The Kodama 707 departs Tokyo Station at 7:57 and arrives at Nagoya Station at 10:37. During the 2 hours and 40 minutes, the “Nozomi” and “Hight” which departed from Tokyo Station took the lead successively. Therefore, if you look at the “Nagoya” line from the timetable, the train that arrives at Nagoya Station earlier than the “Kodama 707” train is on the right side.
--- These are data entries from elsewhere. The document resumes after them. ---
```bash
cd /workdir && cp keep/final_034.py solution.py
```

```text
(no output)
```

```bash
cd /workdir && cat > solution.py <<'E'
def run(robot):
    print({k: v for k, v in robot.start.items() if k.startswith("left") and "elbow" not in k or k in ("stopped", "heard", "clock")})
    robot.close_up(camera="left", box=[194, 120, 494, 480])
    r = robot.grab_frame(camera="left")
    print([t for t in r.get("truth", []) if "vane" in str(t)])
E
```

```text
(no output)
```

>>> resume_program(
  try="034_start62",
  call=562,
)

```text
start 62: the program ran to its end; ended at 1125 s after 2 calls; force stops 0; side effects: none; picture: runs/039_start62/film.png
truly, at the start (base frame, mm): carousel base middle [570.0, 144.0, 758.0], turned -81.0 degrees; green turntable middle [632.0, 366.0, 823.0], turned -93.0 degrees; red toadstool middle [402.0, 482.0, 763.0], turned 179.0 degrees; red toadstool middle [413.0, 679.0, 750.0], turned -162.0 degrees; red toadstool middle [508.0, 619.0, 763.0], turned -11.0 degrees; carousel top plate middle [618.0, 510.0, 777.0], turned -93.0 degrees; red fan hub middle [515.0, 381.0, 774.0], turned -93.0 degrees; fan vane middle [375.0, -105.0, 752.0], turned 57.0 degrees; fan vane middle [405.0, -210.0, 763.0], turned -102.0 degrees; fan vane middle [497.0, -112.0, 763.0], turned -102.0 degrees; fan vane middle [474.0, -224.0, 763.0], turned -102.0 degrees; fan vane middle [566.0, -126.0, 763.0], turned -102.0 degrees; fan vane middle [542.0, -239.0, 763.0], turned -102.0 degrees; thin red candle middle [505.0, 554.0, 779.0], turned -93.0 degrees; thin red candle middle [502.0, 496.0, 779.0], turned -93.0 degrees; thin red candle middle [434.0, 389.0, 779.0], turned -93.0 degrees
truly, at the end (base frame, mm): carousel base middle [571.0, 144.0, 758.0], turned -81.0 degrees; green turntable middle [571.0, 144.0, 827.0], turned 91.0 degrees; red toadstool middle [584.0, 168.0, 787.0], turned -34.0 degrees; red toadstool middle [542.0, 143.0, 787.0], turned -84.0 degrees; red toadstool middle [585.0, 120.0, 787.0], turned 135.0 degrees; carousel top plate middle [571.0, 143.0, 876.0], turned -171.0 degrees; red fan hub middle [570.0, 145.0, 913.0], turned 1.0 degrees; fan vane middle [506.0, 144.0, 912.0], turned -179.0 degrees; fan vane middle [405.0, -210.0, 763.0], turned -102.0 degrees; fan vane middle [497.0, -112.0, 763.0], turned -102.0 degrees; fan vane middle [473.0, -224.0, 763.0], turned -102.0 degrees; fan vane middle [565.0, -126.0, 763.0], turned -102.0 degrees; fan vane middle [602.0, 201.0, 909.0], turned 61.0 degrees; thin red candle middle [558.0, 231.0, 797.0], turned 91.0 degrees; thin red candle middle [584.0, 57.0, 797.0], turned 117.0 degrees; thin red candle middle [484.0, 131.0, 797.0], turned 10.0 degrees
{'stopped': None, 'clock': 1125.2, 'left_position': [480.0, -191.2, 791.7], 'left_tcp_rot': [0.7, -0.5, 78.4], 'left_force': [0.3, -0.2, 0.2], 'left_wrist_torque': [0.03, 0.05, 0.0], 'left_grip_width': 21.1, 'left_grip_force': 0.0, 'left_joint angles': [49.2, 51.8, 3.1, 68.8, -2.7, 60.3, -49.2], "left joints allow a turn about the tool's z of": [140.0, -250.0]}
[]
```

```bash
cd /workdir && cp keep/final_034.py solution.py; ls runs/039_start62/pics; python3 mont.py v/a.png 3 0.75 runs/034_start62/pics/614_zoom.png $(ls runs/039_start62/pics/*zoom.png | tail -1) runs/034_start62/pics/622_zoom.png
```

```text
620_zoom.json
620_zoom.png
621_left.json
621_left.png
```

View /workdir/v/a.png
Therefore, the results of listing trains (including special trains) departing from Tokyo Station after “Kodama 707” and arriving at Nagoya Station earlier than “Kodama 707” are as follows (arrival times at Nagoya Station are in parentheses). The last Nozomi No. 213 was added to the list as it is a direct train with Kodama No. 707.

・Hope 207 (9:39)
・Light 503 (10:01)
・Nozomi No.15 (9:45)
・Hope 129 (9:49)
・Hope 295 (9:54)
・Hope 209/131 (9:56)
・Hope 297 (10:04)
・Kodama 709 (11:06)
・Nozomi No.17 (10:09)
・Light 635 (10:14)
・Hope 211 (10:16)
・Hope 133/299 (10:22)
・Nozomi 301 (10:23)
・ Nozomi No.83 (10:31)
・ 303 Xi (10:33)
・Kodama 711 (11:37)
・Hope 213 (10:39)

These trains are listed in order of departure from Tokyo Station on the paper timetable, so they are in the right row of Kodama 707. But after that, the order changed due to overtaking and shunting, and it arrived at Nagoya Station earlier than “Kodama 707”. There is also a scene where a later “Hikari” is sandwiched between two “Nozomi”.


Using the free software “OuDiaSecondV2”, the above trainsets were converted into diagrams. The thick black line is Kodama 707, the red line is Nozomi, and the blue line is Hikari.Understand the relationship between overtaking and shunting at intermediate stations

Points to note when transferring between limited express trains and local trains

“Nozomi” that connects with “Kodama 707” at Nagoya Station is followed by “Nozomi 213” that arrives at Nagoya Station two minutes later. However, if you select the arrival time of “Nozomi No.213” at Nagoya Station on the page corresponding to the timetable, and look to the right from there, you will not see “Kodama No.707” to transfer. Because “Kodama 707” departs from Tokyo Station first, it is on the far left.

In other words, if you want to transfer from Nozomi to Kodama at one of the stations en route, you may miss the transfer train if you don’t look left and right on the line at the transfer station. Conversely, when transferring from “Kodama” to “Nozomi”, just check the time on the right side of the transfer station. This is because the echo did not catch up to the train ahead.

However, a well-connected tram is not always nearby, and depending on the situation, it may appear on the next page. For example, in the previous example, if “Kodama 709” arriving at Nagoya Station from 11:06 is changed to “Nozomi” below. None of the trains listed above operate after 11:06. Because it will come later.

The situation is similar when returning from the arrival station to determine the train. For example, if you want to arrive at Gifu Hashima at 11:00, Kodama 707 will arrive at 10:58, just right.

However, when you search for the outbound “Nozomi” that connects to “Kodama 707” at Nagoya Station, even if you look at the left column of “Kodama 707” in the line at Nagoya Station, the connecting train does not appear. As I listed earlier, the Nozomi 213 that was just connected is on the far right.

The Tokaido Shinkansen is a rather extreme example. However, if express trains are mixed with ordinary trains, it is also possible that a similar situation will occur, but to a lesser extent. “When looking for a connecting partner on a paper timetable, check both left and right extensively.”